Despite potential vulnerabilities, Hawaii’s pay-to-play law survived a significant challenge in the Ninth Circuit last week. The matter involved an electrical-construction company, its CEO and a second individual who challenged several sections of Hawaii’s campaign finance law, including a requirement that the company register and report its activities once it crossed a $1,000 threshold, and the ban on government contractors making contributions to any candidate, candidate committee, non-candidate committee, or to “any other person for any political purpose or use.” Yamada v. A-1 A-Lectrician, Inc. (No. 12-17845) (quoting HRS 11-335(a)).

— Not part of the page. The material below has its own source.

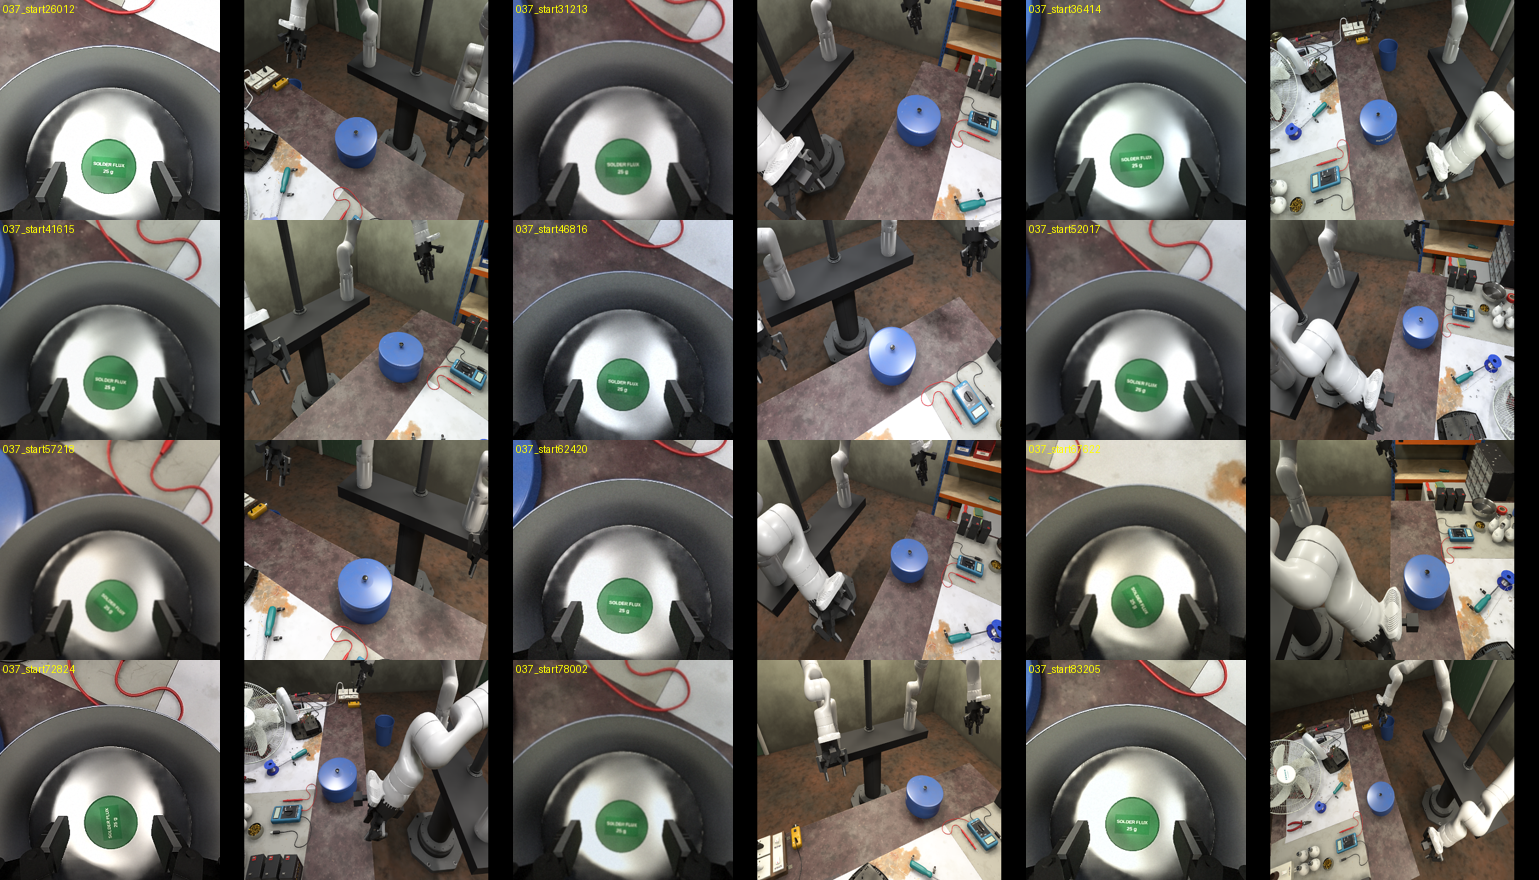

The plaintiffs wisely chose not to challenge the pay-to-play provision as a whole. Instead, they focused on the bar on contractors giving to lawmakers or legislative candidates who did not award or oversee contracts. Despite this narrow assault on the part of the law with the weakest link to quid pro quo corruption, the three judge panel, consisting of Judges Kozinski, Fisher and Watford, unanimously upheld this part of the law, citing the fact it restricted contributions directly to candidates, the legislature’s interest in addressing a history of pay-to-play corruption in Hawaii, and the fact that even legislators who do not directly award or oversee contracts still play a role in appropriating funds for those contracts. The opinion noted pointedly that it did not address the bar on state contractors giving to county and municipal officials.
While restrictions on independent political spending continue to fare poorly in post-Citizens United legal challenges, courts have been much more reluctant to strike down restrictions on government contractors giving to candidates and political committees. Last week’s decision continues that trend, even when applied to contributions that many would see as on the outer edges of quid pro quo corruption.